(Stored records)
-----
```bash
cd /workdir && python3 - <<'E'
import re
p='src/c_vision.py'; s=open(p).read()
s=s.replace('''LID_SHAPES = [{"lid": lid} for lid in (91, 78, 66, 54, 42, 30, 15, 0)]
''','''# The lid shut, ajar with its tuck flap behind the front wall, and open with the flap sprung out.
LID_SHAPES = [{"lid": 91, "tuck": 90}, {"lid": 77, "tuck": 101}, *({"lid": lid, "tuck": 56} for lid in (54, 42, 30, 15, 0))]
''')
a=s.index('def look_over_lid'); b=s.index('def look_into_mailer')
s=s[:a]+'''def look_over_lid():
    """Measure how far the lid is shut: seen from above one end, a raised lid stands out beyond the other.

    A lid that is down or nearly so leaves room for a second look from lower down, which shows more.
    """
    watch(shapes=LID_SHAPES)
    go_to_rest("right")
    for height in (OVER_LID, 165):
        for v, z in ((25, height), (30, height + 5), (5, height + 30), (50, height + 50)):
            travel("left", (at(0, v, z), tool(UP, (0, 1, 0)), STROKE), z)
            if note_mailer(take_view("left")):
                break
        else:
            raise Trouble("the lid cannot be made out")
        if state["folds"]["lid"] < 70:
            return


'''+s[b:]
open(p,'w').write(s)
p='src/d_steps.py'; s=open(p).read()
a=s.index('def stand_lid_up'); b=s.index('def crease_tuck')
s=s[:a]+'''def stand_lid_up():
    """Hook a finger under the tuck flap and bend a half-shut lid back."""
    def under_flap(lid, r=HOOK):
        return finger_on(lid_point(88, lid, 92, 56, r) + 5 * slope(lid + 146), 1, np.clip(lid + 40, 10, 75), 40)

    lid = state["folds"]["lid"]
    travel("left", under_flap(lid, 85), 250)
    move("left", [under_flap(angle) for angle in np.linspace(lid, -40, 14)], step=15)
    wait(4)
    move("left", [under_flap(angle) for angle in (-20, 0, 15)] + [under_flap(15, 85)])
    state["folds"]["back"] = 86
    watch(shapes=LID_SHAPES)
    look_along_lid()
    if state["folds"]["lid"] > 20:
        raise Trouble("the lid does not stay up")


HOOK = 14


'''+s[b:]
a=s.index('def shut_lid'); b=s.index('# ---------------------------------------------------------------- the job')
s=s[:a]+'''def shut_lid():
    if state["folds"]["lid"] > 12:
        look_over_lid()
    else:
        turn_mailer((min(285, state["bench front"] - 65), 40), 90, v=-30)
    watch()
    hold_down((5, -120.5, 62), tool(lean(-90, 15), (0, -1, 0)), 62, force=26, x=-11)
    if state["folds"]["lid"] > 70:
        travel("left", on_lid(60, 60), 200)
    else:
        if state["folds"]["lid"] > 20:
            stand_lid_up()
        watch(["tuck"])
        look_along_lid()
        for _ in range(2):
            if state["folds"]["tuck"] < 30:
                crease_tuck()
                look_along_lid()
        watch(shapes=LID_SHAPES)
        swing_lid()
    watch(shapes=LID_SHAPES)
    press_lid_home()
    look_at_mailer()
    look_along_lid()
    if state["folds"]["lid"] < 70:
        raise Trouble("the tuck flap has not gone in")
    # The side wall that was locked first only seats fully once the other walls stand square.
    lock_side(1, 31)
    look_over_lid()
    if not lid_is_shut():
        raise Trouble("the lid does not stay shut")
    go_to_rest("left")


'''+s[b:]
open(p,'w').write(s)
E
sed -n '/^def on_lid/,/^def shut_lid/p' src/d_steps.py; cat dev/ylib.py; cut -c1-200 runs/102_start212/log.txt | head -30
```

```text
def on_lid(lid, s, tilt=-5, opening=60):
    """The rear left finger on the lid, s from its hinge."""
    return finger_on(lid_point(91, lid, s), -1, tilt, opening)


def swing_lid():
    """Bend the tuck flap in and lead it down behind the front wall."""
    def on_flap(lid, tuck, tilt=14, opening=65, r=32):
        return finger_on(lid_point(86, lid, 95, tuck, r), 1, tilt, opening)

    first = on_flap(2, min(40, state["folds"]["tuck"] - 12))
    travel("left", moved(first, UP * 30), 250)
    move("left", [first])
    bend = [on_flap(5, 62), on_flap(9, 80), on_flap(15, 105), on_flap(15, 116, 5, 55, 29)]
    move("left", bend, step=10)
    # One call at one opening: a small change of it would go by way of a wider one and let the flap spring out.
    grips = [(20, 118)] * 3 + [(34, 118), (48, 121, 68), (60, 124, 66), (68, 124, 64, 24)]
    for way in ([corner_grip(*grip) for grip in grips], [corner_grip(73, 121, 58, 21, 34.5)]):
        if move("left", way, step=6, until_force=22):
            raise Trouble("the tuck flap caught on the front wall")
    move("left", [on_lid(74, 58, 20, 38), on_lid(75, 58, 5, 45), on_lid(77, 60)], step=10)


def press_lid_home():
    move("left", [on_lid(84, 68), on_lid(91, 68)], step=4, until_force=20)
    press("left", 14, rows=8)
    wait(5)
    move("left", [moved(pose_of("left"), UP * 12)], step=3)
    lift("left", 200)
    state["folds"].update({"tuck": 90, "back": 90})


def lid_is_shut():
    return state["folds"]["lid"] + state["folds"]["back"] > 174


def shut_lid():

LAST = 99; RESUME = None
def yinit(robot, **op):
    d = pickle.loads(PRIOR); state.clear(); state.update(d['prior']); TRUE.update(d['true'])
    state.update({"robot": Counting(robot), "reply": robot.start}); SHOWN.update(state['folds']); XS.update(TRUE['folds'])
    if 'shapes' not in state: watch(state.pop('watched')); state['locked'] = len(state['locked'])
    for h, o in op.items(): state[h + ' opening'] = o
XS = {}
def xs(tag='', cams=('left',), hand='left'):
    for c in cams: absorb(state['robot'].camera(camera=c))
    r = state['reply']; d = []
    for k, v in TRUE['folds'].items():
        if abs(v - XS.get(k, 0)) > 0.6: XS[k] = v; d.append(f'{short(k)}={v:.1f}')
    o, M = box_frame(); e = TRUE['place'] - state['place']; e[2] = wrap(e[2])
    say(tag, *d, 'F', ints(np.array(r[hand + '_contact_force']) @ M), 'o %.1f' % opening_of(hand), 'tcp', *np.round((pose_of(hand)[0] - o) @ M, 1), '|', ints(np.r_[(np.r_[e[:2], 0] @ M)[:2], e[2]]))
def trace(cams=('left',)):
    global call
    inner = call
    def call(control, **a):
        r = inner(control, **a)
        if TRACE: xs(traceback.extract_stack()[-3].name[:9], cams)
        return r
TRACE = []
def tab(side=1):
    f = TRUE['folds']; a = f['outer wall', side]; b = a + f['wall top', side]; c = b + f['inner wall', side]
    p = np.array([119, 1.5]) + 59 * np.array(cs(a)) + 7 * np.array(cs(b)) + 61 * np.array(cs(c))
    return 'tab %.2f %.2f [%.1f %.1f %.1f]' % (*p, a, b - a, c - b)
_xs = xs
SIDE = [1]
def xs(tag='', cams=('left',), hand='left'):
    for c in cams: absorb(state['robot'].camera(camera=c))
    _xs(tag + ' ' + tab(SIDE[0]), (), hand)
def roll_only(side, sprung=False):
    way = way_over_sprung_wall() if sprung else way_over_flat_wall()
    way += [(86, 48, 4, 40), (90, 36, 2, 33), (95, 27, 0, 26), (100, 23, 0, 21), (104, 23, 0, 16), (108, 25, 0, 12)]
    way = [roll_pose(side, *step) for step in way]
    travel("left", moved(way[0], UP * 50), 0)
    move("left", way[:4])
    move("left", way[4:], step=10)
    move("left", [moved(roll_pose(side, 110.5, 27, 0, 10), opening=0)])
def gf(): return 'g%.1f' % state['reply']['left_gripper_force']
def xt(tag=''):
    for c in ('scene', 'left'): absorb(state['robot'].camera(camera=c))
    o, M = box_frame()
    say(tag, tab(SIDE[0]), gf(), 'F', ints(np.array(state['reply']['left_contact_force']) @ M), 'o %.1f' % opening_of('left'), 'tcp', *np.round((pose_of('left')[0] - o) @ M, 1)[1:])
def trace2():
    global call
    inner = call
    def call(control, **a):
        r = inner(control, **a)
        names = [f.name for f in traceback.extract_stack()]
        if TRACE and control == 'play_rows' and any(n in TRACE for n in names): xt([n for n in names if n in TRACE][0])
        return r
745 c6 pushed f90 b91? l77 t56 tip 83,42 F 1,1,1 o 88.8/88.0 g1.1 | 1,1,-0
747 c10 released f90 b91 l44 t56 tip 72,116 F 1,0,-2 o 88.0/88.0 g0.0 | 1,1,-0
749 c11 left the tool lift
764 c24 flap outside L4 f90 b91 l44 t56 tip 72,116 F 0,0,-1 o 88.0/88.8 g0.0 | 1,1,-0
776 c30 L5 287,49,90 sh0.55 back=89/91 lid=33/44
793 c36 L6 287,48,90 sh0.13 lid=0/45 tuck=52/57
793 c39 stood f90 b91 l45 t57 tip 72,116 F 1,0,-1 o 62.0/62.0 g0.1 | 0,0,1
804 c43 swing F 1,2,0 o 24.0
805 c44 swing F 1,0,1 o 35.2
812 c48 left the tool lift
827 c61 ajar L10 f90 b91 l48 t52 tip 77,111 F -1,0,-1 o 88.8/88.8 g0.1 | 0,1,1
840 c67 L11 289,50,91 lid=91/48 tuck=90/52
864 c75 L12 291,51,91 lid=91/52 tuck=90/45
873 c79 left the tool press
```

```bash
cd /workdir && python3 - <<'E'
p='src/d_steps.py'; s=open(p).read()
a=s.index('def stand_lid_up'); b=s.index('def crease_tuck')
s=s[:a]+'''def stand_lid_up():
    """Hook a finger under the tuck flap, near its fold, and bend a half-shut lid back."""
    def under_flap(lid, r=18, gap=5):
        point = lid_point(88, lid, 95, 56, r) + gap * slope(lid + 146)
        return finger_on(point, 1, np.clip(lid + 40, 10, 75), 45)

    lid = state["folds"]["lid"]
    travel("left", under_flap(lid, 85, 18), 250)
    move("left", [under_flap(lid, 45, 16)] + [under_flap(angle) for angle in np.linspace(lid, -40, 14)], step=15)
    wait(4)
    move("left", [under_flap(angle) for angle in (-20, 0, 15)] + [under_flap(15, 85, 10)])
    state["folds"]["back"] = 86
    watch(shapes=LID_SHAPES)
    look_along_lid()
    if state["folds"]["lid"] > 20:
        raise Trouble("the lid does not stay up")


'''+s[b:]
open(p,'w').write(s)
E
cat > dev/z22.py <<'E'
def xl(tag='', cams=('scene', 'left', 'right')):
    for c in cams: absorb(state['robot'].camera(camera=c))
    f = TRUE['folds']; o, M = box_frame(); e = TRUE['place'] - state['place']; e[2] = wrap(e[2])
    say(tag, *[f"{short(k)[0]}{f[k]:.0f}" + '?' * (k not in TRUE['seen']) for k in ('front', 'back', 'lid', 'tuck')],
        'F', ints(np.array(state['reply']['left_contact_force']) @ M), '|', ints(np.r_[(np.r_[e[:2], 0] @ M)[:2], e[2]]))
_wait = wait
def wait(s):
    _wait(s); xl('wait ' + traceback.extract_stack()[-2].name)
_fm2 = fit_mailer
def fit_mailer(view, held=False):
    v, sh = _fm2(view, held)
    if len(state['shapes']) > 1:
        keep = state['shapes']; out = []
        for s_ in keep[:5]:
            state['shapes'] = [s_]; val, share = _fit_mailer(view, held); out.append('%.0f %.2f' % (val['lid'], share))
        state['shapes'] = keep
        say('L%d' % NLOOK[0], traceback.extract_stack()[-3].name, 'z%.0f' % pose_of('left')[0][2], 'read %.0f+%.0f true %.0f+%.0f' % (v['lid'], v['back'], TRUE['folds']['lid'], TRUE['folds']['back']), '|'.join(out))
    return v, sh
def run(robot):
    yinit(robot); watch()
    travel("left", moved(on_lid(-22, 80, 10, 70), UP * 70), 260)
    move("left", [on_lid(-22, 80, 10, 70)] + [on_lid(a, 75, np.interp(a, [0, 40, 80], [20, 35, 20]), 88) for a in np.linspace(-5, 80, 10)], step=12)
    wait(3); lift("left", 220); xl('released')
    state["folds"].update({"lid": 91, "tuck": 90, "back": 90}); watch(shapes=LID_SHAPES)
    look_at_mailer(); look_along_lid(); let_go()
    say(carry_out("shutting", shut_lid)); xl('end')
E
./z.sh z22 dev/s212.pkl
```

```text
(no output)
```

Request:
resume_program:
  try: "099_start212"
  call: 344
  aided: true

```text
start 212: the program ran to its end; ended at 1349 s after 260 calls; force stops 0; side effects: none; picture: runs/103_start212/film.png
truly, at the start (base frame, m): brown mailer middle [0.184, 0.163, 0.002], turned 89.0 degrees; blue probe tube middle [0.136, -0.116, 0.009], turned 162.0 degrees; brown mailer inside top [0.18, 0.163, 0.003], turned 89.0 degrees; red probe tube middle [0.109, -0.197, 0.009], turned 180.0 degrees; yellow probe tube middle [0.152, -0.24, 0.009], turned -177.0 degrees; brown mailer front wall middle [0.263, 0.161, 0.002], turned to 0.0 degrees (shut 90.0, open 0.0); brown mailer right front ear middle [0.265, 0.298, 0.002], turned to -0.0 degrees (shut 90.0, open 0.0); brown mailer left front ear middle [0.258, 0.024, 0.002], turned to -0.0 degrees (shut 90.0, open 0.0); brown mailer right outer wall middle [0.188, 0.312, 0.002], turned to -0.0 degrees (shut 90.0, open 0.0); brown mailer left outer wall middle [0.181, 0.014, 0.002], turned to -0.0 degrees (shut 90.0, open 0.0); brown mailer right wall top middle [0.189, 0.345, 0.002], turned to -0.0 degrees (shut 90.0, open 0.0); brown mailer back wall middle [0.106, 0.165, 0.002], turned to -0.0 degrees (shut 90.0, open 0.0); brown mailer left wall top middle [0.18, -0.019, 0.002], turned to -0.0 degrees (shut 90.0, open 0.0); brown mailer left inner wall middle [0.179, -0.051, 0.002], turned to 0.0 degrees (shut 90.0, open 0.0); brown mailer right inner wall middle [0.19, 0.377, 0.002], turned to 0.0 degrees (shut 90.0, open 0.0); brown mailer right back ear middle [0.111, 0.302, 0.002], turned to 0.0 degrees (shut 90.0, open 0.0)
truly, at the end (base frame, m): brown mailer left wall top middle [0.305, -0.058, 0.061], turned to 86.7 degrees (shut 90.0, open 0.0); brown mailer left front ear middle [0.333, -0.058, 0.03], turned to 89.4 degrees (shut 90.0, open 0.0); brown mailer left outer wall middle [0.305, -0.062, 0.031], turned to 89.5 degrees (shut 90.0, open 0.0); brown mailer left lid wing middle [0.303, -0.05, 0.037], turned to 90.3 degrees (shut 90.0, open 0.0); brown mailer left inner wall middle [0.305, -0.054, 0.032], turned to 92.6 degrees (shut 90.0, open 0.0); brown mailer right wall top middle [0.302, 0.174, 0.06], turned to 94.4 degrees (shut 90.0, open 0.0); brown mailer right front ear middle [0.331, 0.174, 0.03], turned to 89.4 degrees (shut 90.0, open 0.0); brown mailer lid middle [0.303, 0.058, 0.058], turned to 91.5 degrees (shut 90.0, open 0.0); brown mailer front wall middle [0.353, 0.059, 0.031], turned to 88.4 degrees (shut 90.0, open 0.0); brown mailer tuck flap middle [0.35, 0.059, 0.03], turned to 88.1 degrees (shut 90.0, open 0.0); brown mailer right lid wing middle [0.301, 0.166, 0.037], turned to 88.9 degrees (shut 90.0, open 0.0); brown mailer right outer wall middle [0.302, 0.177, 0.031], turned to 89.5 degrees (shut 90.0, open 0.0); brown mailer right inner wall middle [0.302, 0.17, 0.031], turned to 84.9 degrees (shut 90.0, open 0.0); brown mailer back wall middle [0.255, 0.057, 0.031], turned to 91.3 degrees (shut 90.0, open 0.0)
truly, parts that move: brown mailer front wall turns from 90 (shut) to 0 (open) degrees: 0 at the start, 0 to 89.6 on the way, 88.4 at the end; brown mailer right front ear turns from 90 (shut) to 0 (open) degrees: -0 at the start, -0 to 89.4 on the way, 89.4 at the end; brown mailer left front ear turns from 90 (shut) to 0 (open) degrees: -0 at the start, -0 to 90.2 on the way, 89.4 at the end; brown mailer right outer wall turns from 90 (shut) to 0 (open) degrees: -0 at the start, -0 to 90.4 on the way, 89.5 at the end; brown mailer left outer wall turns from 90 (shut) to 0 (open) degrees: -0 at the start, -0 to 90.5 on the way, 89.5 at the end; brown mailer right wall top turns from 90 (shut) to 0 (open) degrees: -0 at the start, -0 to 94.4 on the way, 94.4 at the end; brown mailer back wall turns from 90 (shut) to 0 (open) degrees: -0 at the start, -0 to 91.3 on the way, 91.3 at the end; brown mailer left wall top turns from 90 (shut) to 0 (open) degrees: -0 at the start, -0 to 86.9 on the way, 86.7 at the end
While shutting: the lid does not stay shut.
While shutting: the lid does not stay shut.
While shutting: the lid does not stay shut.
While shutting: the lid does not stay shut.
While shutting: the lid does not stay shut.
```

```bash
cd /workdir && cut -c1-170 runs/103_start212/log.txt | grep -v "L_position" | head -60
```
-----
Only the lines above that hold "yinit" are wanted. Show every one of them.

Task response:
def yinit(robot, **op):
    yinit(robot); watch()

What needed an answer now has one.